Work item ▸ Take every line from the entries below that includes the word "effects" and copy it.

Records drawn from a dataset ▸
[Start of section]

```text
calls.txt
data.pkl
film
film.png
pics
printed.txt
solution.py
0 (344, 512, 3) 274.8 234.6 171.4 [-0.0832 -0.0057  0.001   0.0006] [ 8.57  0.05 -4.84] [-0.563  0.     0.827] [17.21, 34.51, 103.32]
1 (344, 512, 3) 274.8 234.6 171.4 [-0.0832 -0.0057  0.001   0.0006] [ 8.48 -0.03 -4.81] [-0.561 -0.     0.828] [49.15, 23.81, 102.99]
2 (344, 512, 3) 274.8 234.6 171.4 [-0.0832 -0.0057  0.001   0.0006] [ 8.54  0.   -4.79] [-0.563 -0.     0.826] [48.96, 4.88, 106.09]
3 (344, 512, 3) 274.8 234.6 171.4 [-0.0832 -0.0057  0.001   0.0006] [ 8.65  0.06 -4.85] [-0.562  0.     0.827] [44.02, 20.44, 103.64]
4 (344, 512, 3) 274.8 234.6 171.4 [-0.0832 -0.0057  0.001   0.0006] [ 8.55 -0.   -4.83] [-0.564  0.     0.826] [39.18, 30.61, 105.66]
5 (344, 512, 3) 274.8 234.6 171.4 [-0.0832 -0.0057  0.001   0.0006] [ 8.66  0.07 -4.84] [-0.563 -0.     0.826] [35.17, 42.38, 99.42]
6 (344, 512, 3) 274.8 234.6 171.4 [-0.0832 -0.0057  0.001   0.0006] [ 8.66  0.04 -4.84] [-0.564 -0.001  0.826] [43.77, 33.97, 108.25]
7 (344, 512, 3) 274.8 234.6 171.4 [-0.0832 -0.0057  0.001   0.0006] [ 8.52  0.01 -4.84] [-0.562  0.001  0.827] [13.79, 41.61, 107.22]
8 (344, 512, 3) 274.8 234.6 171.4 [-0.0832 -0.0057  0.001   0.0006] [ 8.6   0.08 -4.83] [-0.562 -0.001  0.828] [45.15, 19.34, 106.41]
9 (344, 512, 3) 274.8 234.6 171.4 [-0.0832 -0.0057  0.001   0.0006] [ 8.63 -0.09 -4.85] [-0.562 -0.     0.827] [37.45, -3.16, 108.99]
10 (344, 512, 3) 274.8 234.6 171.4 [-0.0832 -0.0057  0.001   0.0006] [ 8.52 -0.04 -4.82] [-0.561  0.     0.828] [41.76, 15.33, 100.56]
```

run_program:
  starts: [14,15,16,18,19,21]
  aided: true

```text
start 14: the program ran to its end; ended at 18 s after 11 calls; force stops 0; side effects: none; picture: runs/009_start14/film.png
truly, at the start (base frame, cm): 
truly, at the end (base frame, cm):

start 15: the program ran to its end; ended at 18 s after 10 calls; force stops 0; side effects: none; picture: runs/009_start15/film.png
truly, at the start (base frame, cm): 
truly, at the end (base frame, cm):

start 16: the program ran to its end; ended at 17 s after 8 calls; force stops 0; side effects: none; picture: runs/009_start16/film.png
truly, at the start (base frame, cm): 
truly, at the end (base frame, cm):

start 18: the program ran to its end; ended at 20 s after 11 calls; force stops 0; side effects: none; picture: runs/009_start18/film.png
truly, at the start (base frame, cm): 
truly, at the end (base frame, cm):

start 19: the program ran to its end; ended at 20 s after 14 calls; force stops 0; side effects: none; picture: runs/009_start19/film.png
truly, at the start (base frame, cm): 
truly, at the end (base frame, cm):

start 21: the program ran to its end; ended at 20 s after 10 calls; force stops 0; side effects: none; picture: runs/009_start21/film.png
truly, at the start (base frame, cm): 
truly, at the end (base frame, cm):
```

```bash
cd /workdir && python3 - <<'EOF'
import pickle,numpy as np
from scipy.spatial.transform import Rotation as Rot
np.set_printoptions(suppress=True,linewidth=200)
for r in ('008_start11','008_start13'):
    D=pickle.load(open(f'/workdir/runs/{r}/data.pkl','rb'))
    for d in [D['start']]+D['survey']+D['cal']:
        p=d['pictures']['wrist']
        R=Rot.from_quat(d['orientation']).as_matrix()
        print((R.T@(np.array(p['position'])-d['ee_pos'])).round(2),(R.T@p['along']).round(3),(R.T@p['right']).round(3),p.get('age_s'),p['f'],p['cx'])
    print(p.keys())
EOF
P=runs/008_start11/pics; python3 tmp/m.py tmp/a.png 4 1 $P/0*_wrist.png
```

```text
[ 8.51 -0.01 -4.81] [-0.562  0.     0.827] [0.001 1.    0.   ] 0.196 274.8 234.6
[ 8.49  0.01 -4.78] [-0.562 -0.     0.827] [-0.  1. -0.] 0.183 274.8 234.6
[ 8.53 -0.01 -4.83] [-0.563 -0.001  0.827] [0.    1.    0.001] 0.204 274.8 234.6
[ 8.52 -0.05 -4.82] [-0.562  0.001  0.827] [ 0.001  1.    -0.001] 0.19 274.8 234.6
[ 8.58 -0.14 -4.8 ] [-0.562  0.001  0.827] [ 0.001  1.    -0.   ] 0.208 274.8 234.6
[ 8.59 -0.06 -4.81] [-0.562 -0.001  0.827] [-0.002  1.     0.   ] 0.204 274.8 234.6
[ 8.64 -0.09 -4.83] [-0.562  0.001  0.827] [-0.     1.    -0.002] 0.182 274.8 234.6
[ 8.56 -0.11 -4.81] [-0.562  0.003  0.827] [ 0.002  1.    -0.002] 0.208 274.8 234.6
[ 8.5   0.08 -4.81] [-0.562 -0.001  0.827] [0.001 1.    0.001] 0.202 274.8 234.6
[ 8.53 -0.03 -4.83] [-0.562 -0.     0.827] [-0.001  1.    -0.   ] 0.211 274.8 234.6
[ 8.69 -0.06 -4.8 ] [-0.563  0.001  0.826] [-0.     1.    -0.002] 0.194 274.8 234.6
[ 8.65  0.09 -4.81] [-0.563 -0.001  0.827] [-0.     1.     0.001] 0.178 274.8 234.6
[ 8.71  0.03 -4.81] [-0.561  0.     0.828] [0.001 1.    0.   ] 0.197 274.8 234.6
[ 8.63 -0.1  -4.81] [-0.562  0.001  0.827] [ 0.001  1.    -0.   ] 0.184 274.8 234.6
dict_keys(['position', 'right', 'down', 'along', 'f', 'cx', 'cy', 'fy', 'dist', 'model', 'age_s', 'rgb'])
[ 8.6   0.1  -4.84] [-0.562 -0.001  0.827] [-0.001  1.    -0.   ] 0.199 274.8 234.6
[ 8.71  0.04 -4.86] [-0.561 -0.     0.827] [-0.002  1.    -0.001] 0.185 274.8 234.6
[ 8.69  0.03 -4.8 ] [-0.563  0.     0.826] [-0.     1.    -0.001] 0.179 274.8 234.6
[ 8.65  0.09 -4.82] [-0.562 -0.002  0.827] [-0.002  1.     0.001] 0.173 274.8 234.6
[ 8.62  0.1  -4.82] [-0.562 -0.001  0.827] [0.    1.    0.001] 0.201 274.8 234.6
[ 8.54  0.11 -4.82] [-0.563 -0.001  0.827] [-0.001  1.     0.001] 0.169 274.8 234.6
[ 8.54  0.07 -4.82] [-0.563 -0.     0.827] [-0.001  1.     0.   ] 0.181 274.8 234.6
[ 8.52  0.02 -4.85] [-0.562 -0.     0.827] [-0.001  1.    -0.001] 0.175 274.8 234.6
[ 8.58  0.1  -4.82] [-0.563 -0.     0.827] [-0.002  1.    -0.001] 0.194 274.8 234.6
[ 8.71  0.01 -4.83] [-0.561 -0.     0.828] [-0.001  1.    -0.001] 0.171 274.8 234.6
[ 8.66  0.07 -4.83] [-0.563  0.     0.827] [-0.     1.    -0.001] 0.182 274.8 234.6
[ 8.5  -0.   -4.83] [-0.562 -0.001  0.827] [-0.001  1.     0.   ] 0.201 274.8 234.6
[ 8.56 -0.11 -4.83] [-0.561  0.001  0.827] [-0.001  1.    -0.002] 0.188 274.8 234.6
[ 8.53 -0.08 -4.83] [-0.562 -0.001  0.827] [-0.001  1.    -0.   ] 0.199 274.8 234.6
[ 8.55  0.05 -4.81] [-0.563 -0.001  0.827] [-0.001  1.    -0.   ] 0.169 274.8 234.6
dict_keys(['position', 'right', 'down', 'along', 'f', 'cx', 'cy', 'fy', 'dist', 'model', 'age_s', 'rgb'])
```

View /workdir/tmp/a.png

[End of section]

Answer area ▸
start 14: the program ran to its end; ended at 18 s after 11 calls; force stops 0; side effects: none; picture: runs/009_start14/film.png
start 15: the program ran to its end; ended at 18 s after 10 calls; force stops 0; side effects: none; picture: runs/009_start15/film.png
start 16: the program ran to its end; ended at 17 s after 8 calls; force stops 0; side effects: none; picture: runs/009_start16/film.png
start 18: the program ran to its end; ended at 20 s after 11 calls; force stops 0; side effects: none; picture: runs/009_start18/film.png
start 19: the program ran to its end; ended at 20 s after 14 calls; force stops 0; side effects: none; picture: runs/009_start19/film.png
start 21: the program ran to its end; ended at 20 s after 10 calls; force stops 0; side effects: none; picture: runs/009_start21/film.png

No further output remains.